Mayıs ayının ortasında, Resmi Gazetede
yayımlanarak yürürlüğe giren “Tasarruf
Tedbirleri” konulu 2024/7 sayılı Cumhurbaşkanlığı genelgesi, peşinden
TBMM’de 18 Temmuz 2024 tarihinde kabul edilen “Kamuda tasarruf tedbirlerine ilişkin kanun teklifi” bazı kamu
kurum ve kuruluş yöneticilerince sanırım tam anlaşılamadı.
Ya da anlaşılmak istenmedi.
Özellikle son yıllarda can çekişen, yerel
gazeteler başta olmak üzere Anadolu Basınına, bu genelge ve kanunu bilerek veya
bilmeyerek yanlış anlayan ve uygulayan yöneticiler yüzünden adeta ‘ötenazi’ uygulanıyor.
Çünkü daha şimdiden yerel yöneticiler
ihale ilanlarını tasarruf tedbirlerine sokup yayınlatmamaya, yayınlattıkları
ilanları da yönetmeliğe aykırı bir şekilde kısaltmaya, abonelikleri ve
çalışmalarıyla ilgili ilanları kesmeye başladılar.
Aslında genelge açık. “Kamu
kurum ve kuruluşları, görev alanlarının dışındaki gazete ve diğer yayın
organlarına abone olamaz, ilan veremez” diyor.
Ancak sistemli bir şekilde yerel
yöneticiler bunu algılamamakta inat ediyorlar.
Ama billboardlarda reklamlar boy boy.
Şenlikler, festivaller, bol araçlı
ziyaretler, ağırlamalardan tasarruf yok!
Bu basın bir gün size; “haberlerinizi de billboardlara verin!”
der.
……………………….
Gelelim işin can damarına.
08 Eylül 1983 tarihli ve halen yürürlükte
olan 2886 Sayılı Devlet İhale Kanunu var.
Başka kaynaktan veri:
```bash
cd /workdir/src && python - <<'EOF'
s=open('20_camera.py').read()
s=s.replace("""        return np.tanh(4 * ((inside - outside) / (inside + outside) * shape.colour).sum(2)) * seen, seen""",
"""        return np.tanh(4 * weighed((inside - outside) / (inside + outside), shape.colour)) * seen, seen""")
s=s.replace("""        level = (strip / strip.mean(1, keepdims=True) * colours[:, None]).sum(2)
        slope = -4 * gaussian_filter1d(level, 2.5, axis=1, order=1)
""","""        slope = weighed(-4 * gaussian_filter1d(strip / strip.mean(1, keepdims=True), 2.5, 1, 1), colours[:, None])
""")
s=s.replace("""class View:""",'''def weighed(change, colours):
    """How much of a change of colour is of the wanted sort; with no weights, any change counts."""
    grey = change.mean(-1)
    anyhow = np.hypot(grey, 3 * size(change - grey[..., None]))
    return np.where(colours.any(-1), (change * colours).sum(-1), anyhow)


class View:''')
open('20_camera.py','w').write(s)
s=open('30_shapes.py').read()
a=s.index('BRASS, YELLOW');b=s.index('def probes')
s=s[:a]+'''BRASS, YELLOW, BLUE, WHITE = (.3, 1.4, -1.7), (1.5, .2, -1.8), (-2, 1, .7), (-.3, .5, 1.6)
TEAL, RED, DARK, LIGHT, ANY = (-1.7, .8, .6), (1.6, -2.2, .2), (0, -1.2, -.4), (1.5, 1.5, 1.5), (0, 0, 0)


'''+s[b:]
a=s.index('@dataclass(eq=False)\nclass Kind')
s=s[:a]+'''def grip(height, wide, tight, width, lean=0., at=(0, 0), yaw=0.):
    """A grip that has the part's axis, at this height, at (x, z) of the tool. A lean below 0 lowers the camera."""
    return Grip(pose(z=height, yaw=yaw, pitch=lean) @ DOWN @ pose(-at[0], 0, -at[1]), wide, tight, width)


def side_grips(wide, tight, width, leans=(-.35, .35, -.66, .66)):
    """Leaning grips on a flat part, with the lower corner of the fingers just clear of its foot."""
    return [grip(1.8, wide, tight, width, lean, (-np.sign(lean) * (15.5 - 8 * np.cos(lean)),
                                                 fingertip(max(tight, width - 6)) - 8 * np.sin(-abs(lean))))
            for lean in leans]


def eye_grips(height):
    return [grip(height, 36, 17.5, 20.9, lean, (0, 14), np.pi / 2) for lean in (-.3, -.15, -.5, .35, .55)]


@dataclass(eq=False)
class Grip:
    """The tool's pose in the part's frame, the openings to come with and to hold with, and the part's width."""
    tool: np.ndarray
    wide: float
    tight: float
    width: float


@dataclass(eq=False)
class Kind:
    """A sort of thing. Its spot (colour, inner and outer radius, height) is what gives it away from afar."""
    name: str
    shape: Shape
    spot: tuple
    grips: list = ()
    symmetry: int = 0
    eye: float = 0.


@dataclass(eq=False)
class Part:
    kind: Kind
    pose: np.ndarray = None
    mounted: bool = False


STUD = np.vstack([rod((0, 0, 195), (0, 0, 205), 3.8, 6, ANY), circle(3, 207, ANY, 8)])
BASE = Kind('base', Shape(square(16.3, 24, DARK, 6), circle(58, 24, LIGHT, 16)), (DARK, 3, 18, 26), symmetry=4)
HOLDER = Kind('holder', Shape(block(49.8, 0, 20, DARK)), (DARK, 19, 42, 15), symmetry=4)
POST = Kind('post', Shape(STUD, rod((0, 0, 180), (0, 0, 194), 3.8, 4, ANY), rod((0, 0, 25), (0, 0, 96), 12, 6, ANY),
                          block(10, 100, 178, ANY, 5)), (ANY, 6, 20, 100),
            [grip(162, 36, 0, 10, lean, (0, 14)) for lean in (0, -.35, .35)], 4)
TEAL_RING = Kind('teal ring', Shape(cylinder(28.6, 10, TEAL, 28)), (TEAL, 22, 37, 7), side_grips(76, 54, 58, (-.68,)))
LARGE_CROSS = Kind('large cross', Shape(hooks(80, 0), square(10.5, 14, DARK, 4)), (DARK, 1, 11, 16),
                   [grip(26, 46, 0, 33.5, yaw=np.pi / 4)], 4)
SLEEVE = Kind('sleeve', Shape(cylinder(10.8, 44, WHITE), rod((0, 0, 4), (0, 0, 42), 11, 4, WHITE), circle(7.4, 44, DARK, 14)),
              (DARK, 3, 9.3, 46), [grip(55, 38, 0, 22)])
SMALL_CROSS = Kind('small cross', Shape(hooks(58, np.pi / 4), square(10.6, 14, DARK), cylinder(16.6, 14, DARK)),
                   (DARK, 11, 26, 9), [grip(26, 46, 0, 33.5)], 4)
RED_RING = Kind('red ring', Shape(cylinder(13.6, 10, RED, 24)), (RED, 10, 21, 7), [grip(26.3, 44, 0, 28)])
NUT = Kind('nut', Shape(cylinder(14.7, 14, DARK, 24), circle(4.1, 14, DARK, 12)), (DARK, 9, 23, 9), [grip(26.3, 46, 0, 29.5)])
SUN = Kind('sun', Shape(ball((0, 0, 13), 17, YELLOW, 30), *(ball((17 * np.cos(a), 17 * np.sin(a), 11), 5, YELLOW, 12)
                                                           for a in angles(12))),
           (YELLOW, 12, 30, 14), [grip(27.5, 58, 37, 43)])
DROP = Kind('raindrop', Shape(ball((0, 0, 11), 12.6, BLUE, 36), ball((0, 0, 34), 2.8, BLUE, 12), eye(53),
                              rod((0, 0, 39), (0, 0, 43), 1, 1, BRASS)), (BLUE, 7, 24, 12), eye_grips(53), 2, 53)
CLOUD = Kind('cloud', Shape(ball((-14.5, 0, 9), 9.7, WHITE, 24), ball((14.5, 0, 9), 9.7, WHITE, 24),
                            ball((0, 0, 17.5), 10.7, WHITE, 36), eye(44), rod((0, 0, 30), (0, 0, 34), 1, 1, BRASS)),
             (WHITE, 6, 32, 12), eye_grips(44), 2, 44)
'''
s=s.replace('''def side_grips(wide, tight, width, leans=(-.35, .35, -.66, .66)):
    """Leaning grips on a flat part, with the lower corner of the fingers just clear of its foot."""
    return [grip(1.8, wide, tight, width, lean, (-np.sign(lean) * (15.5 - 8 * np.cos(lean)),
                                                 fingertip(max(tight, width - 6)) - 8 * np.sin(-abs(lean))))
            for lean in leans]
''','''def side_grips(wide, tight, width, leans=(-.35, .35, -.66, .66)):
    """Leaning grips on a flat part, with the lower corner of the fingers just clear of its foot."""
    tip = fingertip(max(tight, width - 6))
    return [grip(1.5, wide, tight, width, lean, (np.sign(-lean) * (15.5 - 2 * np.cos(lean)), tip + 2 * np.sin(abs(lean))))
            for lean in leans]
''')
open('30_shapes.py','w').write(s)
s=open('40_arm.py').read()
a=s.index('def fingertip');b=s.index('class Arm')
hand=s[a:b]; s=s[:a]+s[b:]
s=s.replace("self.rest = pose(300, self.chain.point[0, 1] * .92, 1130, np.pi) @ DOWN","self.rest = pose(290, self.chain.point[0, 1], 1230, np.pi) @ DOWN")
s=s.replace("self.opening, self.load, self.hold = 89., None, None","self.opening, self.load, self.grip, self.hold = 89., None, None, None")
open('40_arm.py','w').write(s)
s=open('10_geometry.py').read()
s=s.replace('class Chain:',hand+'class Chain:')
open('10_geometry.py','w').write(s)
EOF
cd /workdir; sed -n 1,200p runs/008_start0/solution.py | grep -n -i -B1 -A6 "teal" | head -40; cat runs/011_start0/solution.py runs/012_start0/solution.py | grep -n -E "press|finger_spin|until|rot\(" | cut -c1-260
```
Kanunun ana gerekçesi; rekabet ortamı
oluşturarak kamu zararını önlemektir.
Kanunun 17. Maddesi de şöyle demektedir;
“İhale konusu olan işler aşağıdaki esas
ve usullere göre isteklilere ilan yoluyla duyurulur… İhaleler, ihalenin
yapılacağı yerde çıkan bir gazete ve bir internet haber sitesinde duyurulur.”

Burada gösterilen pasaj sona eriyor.